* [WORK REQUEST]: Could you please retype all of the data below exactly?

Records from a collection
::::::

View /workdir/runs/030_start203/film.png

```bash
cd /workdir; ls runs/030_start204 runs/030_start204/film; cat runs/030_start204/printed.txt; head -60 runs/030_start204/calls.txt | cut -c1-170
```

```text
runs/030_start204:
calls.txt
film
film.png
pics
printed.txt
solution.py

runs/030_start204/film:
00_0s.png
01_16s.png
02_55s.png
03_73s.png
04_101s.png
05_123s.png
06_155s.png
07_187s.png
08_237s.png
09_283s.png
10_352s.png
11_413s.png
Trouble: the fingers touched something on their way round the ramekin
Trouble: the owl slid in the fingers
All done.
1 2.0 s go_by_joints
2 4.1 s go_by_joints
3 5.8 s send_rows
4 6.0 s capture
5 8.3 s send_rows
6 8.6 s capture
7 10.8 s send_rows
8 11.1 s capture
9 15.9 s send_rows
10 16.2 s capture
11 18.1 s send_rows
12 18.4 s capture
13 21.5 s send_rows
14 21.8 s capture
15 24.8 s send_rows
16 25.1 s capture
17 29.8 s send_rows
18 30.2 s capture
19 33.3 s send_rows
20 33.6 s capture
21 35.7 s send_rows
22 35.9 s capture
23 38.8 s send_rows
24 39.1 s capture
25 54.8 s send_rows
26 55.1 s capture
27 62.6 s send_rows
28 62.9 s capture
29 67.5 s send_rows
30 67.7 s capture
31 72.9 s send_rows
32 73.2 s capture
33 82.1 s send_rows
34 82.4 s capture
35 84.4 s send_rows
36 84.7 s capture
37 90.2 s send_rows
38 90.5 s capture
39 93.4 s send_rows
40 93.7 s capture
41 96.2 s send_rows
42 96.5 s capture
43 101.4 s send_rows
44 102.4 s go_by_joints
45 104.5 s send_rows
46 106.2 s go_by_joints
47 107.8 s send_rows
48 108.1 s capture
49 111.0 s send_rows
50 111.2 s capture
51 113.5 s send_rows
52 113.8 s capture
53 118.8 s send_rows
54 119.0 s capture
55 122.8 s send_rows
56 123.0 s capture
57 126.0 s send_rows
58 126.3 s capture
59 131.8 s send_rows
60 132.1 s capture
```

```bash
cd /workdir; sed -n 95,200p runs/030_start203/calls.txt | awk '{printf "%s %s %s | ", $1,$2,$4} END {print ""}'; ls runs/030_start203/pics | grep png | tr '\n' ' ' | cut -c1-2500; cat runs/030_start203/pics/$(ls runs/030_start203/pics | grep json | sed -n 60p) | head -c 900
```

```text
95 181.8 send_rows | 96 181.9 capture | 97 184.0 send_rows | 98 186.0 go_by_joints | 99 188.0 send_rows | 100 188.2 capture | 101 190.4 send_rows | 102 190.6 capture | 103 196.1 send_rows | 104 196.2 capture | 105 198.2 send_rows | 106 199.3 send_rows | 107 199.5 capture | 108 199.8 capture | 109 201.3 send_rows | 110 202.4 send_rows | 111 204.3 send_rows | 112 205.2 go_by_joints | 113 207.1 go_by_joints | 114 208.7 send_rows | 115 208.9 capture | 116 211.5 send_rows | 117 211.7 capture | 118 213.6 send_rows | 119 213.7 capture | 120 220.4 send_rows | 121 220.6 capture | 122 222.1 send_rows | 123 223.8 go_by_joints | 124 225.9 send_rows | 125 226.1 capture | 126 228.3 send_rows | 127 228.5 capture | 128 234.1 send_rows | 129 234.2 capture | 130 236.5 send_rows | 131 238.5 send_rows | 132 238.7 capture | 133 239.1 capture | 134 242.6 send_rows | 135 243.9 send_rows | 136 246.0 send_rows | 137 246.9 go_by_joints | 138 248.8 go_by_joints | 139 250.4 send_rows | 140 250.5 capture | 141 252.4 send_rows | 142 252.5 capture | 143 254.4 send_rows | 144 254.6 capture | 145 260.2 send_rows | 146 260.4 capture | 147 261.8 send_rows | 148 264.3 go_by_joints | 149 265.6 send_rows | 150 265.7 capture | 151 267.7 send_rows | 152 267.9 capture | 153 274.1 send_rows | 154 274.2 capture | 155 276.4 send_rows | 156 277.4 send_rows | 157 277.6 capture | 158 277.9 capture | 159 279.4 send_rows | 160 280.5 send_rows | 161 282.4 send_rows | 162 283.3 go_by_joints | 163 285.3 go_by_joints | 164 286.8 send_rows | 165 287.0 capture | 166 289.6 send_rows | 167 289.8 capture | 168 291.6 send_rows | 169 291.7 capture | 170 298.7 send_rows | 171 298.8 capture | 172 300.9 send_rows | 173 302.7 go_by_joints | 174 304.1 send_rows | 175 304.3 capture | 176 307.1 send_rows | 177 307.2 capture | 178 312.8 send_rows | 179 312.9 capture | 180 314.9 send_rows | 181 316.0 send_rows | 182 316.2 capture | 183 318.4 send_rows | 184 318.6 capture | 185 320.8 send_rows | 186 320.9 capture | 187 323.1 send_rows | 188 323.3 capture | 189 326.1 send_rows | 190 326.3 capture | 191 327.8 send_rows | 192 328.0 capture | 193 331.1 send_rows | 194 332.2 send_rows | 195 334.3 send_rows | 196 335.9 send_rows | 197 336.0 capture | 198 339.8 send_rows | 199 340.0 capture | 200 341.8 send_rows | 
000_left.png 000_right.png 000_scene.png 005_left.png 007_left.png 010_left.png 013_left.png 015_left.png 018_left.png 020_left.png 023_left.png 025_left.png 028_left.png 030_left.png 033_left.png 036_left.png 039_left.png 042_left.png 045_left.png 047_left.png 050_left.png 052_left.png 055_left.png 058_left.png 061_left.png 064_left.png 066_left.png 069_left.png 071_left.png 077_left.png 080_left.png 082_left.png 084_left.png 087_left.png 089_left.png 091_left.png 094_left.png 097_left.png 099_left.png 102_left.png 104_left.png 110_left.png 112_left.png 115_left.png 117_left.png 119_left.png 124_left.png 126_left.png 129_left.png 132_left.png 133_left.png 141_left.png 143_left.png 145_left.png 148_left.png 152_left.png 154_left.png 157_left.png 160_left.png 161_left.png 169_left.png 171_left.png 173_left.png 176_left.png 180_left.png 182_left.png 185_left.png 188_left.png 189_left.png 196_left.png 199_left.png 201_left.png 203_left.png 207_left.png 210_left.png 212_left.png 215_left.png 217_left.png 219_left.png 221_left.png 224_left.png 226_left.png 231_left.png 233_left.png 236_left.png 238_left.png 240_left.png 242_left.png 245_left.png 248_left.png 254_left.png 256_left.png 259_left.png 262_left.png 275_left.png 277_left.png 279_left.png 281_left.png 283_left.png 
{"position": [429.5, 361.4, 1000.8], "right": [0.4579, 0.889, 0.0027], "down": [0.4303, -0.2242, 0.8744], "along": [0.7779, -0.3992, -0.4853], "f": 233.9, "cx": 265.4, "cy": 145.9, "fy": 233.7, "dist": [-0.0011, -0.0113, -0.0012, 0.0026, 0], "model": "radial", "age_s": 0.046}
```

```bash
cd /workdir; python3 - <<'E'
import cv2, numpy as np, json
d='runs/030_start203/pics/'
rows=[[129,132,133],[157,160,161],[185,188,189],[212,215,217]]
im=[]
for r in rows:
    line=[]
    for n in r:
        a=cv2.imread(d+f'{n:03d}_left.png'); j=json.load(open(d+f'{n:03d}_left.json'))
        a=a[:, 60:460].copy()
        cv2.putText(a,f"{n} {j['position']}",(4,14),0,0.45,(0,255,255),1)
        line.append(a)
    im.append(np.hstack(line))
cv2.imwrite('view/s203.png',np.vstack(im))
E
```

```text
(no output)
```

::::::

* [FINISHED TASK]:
View /workdir/runs/030_start203/film.png

```bash
cd /workdir; ls runs/030_start204 runs/030_start204/film; cat runs/030_start204/printed.txt; head -60 runs/030_start204/calls.txt | cut -c1-170
```

```text
runs/030_start204:
calls.txt
film
film.png
pics
printed.txt
solution.py

runs/030_start204/film:
00_0s.png
01_16s.png
02_55s.png
03_73s.png
04_101s.png
05_123s.png
06_155s.png
07_187s.png
08_237s.png
09_283s.png
10_352s.png
11_413s.png
Trouble: the fingers touched something on their way round the ramekin
Trouble: the owl slid in the fingers
All done.
1 2.0 s go_by_joints
2 4.1 s go_by_joints
3 5.8 s send_rows
4 6.0 s capture
5 8.3 s send_rows
6 8.6 s capture
7 10.8 s send_rows
8 11.1 s capture
9 15.9 s send_rows
10 16.2 s capture
11 18.1 s send_rows
12 18.4 s capture
13 21.5 s send_rows
14 21.8 s capture
15 24.8 s send_rows
16 25.1 s capture
17 29.8 s send_rows
18 30.2 s capture
19 33.3 s send_rows
20 33.6 s capture
21 35.7 s send_rows
22 35.9 s capture
23 38.8 s send_rows
24 39.1 s capture
25 54.8 s send_rows
26 55.1 s capture
27 62.6 s send_rows
28 62.9 s capture
29 67.5 s send_rows
30 67.7 s capture
31 72.9 s send_rows
32 73.2 s capture
33 82.1 s send_rows
34 82.4 s capture
35 84.4 s send_rows
36 84.7 s capture
37 90.2 s send_rows
38 90.5 s capture
39 93.4 s send_rows
40 93.7 s capture
41 96.2 s send_rows
42 96.5 s capture
43 101.4 s send_rows
44 102.4 s go_by_joints
45 104.5 s send_rows
46 106.2 s go_by_joints
47 107.8 s send_rows
48 108.1 s capture
49 111.0 s send_rows
50 111.2 s capture
51 113.5 s send_rows
52 113.8 s capture
53 118.8 s send_rows
54 119.0 s capture
55 122.8 s send_rows
56 123.0 s capture
57 126.0 s send_rows
58 126.3 s capture
59 131.8 s send_rows
60 132.1 s capture
```

```bash
cd /workdir; sed -n 95,200p runs/030_start203/calls.txt | awk '{printf "%s %s %s | ", $1,$2,$4} END {print ""}'; ls runs/030_start203/pics | grep png | tr '\n' ' ' | cut -c1-2500; cat runs/030_start203/pics/$(ls runs/030_start203/pics | grep json | sed -n 60p) | head -c 900
```

```text
95 181.8 send_rows | 96 181.9 capture | 97 184.0 send_rows | 98 186.0 go_by_joints | 99 188.0 send_rows | 100 188.2 capture | 101 190.4 send_rows | 102 190.6 capture | 103 196.1 send_rows | 104 196.2 capture | 105 198.2 send_rows | 106 199.3 send_rows | 107 199.5 capture | 108 199.8 capture | 109 201.3 send_rows | 110 202.4 send_rows | 111 204.3 send_rows | 112 205.2 go_by_joints | 113 207.1 go_by_joints | 114 208.7 send_rows | 115 208.9 capture | 116 211.5 send_rows | 117 211.7 capture | 118 213.6 send_rows | 119 213.7 capture | 120 220.4 send_rows | 121 220.6 capture | 122 222.1 send_rows | 123 223.8 go_by_joints | 124 225.9 send_rows | 125 226.1 capture | 126 228.3 send_rows | 127 228.5 capture | 128 234.1 send_rows | 129 234.2 capture | 130 236.5 send_rows | 131 238.5 send_rows | 132 238.7 capture | 133 239.1 capture | 134 242.6 send_rows | 135 243.9 send_rows | 136 246.0 send_rows | 137 246.9 go_by_joints | 138 248.8 go_by_joints | 139 250.4 send_rows | 140 250.5 capture | 141 252.4 send_rows | 142 252.5 capture | 143 254.4 send_rows | 144 254.6 capture | 145 260.2 send_rows | 146 260.4 capture | 147 261.8 send_rows | 148 264.3 go_by_joints | 149 265.6 send_rows | 150 265.7 capture | 151 267.7 send_rows | 152 267.9 capture | 153 274.1 send_rows | 154 274.2 capture | 155 276.4 send_rows | 156 277.4 send_rows | 157 277.6 capture | 158 277.9 capture | 159 279.4 send_rows | 160 280.5 send_rows | 161 282.4 send_rows | 162 283.3 go_by_joints | 163 285.3 go_by_joints | 164 286.8 send_rows | 165 287.0 capture | 166 289.6 send_rows | 167 289.8 capture | 168 291.6 send_rows | 169 291.7 capture | 170 298.7 send_rows | 171 298.8 capture | 172 300.9 send_rows | 173 302.7 go_by_joints | 174 304.1 send_rows | 175 304.3 capture | 176 307.1 send_rows | 177 307.2 capture | 178 312.8 send_rows | 179 312.9 capture | 180 314.9 send_rows | 181 316.0 send_rows | 182 316.2 capture | 183 318.4 send_rows | 184 318.6 capture | 185 320.8 send_rows | 186 320.9 capture | 187 323.1 send_rows | 188 323.3 capture | 189 326.1 send_rows | 190 326.3 capture | 191 327.8 send_rows | 192 328.0 capture | 193 331.1 send_rows | 194 332.2 send_rows | 195 334.3 send_rows | 196 335.9 send_rows | 197 336.0 capture | 198 339.8 send_rows | 199 340.0 capture | 200 341.8 send_rows | 
000_left.png 000_right.png 000_scene.png 005_left.png 007_left.png 010_left.png 013_left.png 015_left.png 018_left.png 020_left.png 023_left.png 025_left.png 028_left.png 030_left.png 033_left.png 036_left.png 039_left.png 042_left.png 045_left.png 047_left.png 050_left.png 052_left.png 055_left.png 058_left.png 061_left.png 064_left.png 066_left.png 069_left.png 071_left.png 077_left.png 080_left.png 082_left.png 084_left.png 087_left.png 089_left.png 091_left.png 094_left.png 097_left.png 099_left.png 102_left.png 104_left.png 110_left.png 112_left.png 115_left.png 117_left.png 119_left.png 124_left.png 126_left.png 129_left.png 132_left.png 133_left.png 141_left.png 143_left.png 145_left.png 148_left.png 152_left.png 154_left.png 157_left.png 160_left.png 161_left.png 169_left.png 171_left.png 173_left.png 176_left.png 180_left.png 182_left.png 185_left.png 188_left.png 189_left.png 196_left.png 199_left.png 201_left.png 203_left.png 207_left.png 210_left.png 212_left.png 215_left.png 217_left.png 219_left.png 221_left.png 224_left.png 226_left.png 231_left.png 233_left.png 236_left.png 238_left.png 240_left.png 242_left.png 245_left.png 248_left.png 254_left.png 256_left.png 259_left.png 262_left.png 275_left.png 277_left.png 279_left.png 281_left.png 283_left.png 
{"position": [429.5, 361.4, 1000.8], "right": [0.4579, 0.889, 0.0027], "down": [0.4303, -0.2242, 0.8744], "along": [0.7779, -0.3992, -0.4853], "f": 233.9, "cx": 265.4, "cy": 145.9, "fy": 233.7, "dist": [-0.0011, -0.0113, -0.0012, 0.0026, 0], "model": "radial", "age_s": 0.046}
```

```bash
cd /workdir; python3 - <<'E'
import cv2, numpy as np, json
d='runs/030_start203/pics/'
rows=[[129,132,133],[157,160,161],[185,188,189],[212,215,217]]
im=[]
for r in rows:
    line=[]
    for n in r:
        a=cv2.imread(d+f'{n:03d}_left.png'); j=json.load(open(d+f'{n:03d}_left.json'))
        a=a[:, 60:460].copy()
        cv2.putText(a,f"{n} {j['position']}",(4,14),0,0.45,(0,255,255),1)
        line.append(a)
    im.append(np.hstack(line))
cv2.imwrite('view/s203.png',np.vstack(im))
E
```

```text
(no output)
```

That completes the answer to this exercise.